Instructor(s): A. McCall     Terms Offered: Spring
Prerequisite(s): Completion of PLSC 30901 and PLSC 31001 recommended

PLSC 36301. Ethnographies of the Middle East. 100 Units.
This class focuses on ethnographies published in the last two to three years, so they represent some of the prevailing questions researchers of the Middle East are working on now. The texts selected cover a variety of topics (revolution, authoritarian retrenchment, the politics of artistic production, gender and sexuality, migration, violence, state infrastructure, and environmentalism) and the books include efforts to learn something about various countries in the region (e.g., Saudi Arabia, Bosnia, Syria, Egypt, Palestine, Turkey, and Morocco). Among the questions we shall ask are the following: What makes ethnography a distinctive sensibility, a particular form of writing or a specific genre of address? What kinds of themes predominate and why? What types of questions can ethnographies grapple with especially well? What skills does one need to produce a compelling ethnography? How does theory tend to get deployed in these works? How well do ethnographies speak to general concerns that extend beyond a particular case or, for that matter, any one discipline’s preoccupations?
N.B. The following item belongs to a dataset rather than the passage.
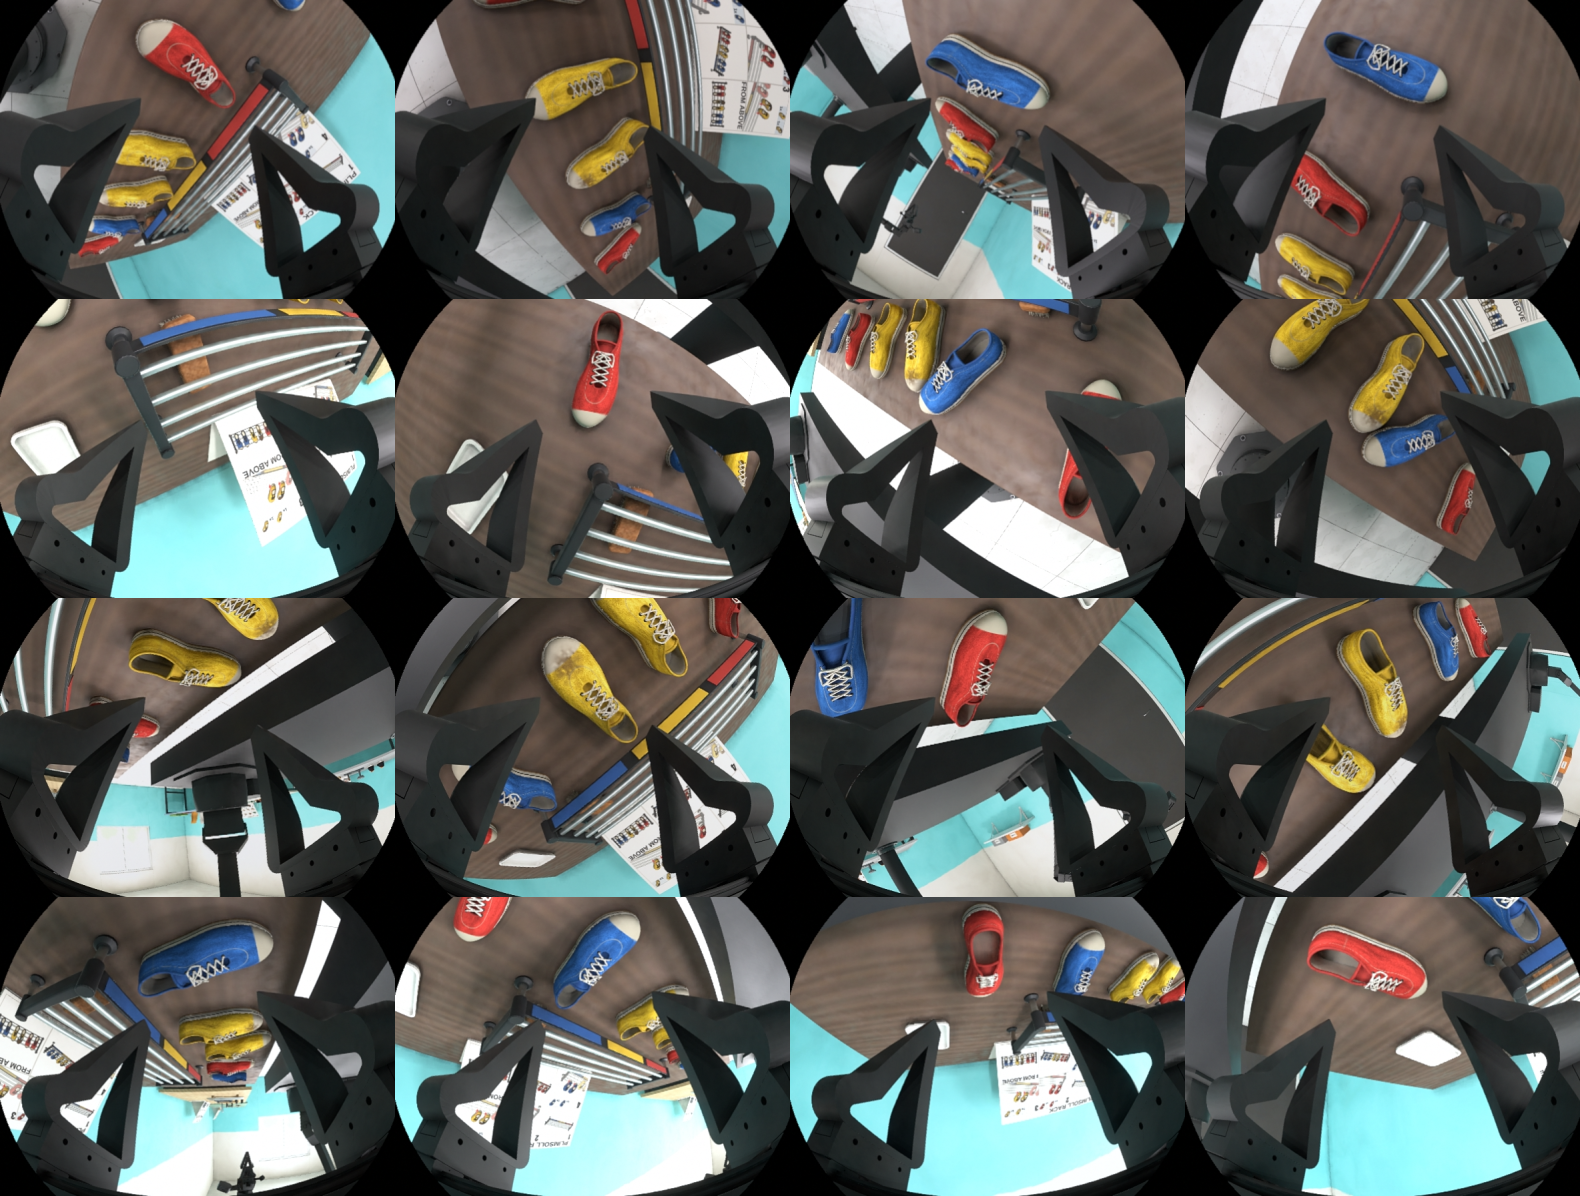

No previous background in anthropology or Middle East studies is necessary. Attendance is mandatory. Students will be required to produce one in-class presentation and to write either a take-home final or a research paper.
Instructor(s): L. Wedeen
Equivalent Course(s): PLSC 26301, ANTH 24115, ANTH 31906, CCCT 26301, CCCT 36301

PLSC 37600. War and the Nation State. 100 Units.
The aim of this course is to examine the phenomenon of war in its broader socio-economic context during the years between the emergence of the modern nation-state at the end of the eighteenth century and the conclusion of World War II in 1945.
Instructor(s): J. Mearsheimer     Terms Offered: Winter
Equivalent Course(s): PLSC 27600

PLSC 37815. Politics and Public Policy in China. 100 Units.
This course offers a historical and thematic survey of Chinese politics and of salient issues in China’s public policy. We review the patterns and dynamics of political development or lack thereof in the Mao and reform eras, including the Great Leap Forward, the Cultural Revolution, and the politics of reforms. Later sections of the course look at China’s political institutions and leadership, as well as various issues of governance and public policy, including state-society relations, the relationship between Beijing and the provinces, corruption, population, and environment. Emphasis is on how institutions have provided the incentives for change, as well as how institutions have been transformed.
Instructor(s): D. Yang      Terms Offered: Winter
Equivalent Course(s): PLSC 27815

PLSC 38602. American National Security Strategy. 100 Units.
This course surveys contemporary National Security Strategy around the world, focusing on the most urgent and important issues of the U.S. national security agenda. The purpose of the course is to help students better understand how the U.S. formulates national security strategy, key debates over how the U.S. should handle contemporary challenges, and provide important conceptual frameworks that will enable students to grapple with the security challenges of the decade ahead. The course covers recent changes in American grand strategy, nuclear policy, and the use of conventional forces in contemporary conflicts.
Instructor(s): R. Pape     Terms Offered: Spring
Equivalent Course(s): PLSC 28602

PLSC 38765. The Politics of Authoritarian Regimes. 100 Units.
This course provides an overview of topics related to politics in authoritarian regimes. We begin by introducing the concept of authoritarianism: how it differs from democracy and how authoritarian regimes differ from each other. We then investigate the tools authoritarian rulers employ to maintain power, including institutions, policies, and tactics, and we examine the effects and side effects of these tools. Finally, we study transitions of power and of institutions, both on the way out of authoritarianism (democratization) and on the way in (democratic backsliding). Students who take this course will acquire a broad understanding of authoritarian politics and how it is covered in the literature.
Instructor(s): Scott Gehlbach; Zhaotian Luo     Terms Offered: Winter
Note(s): Prior recommended coursework for undergraduates: one semester in Statistics (Stats 220 or equivalent) and current or prior training in game theory (PBPL 222, Social Science Inquiry core, or equivalent). Prior recommended coursework for graduate students: one semester of statistics and current or prior training in game theory.
Equivalent Course(s): PPHA 38765, PBPL 28765, PLSC 28765

PLSC 39501. International Political Economy. 100 Units.
This graduate seminar focuses on the prevailing theoretical and empirical research programs in international political economy (IPE). The course will introduce a variety of frontier research problems that animate current work in the field as well as provide experience evaluating empirical research. We will discuss relations between international markets and politics: mass politics, domestic political institutions, and international politics. A central goal of the course is to generate ideas for student research, including papers and dissertation topics.
Instructor(s): R. Gulotty     Terms Offered: Spring

PLSC 40000. Readings: Political Science. 100 Units.
This is a general reading and research course for independent study.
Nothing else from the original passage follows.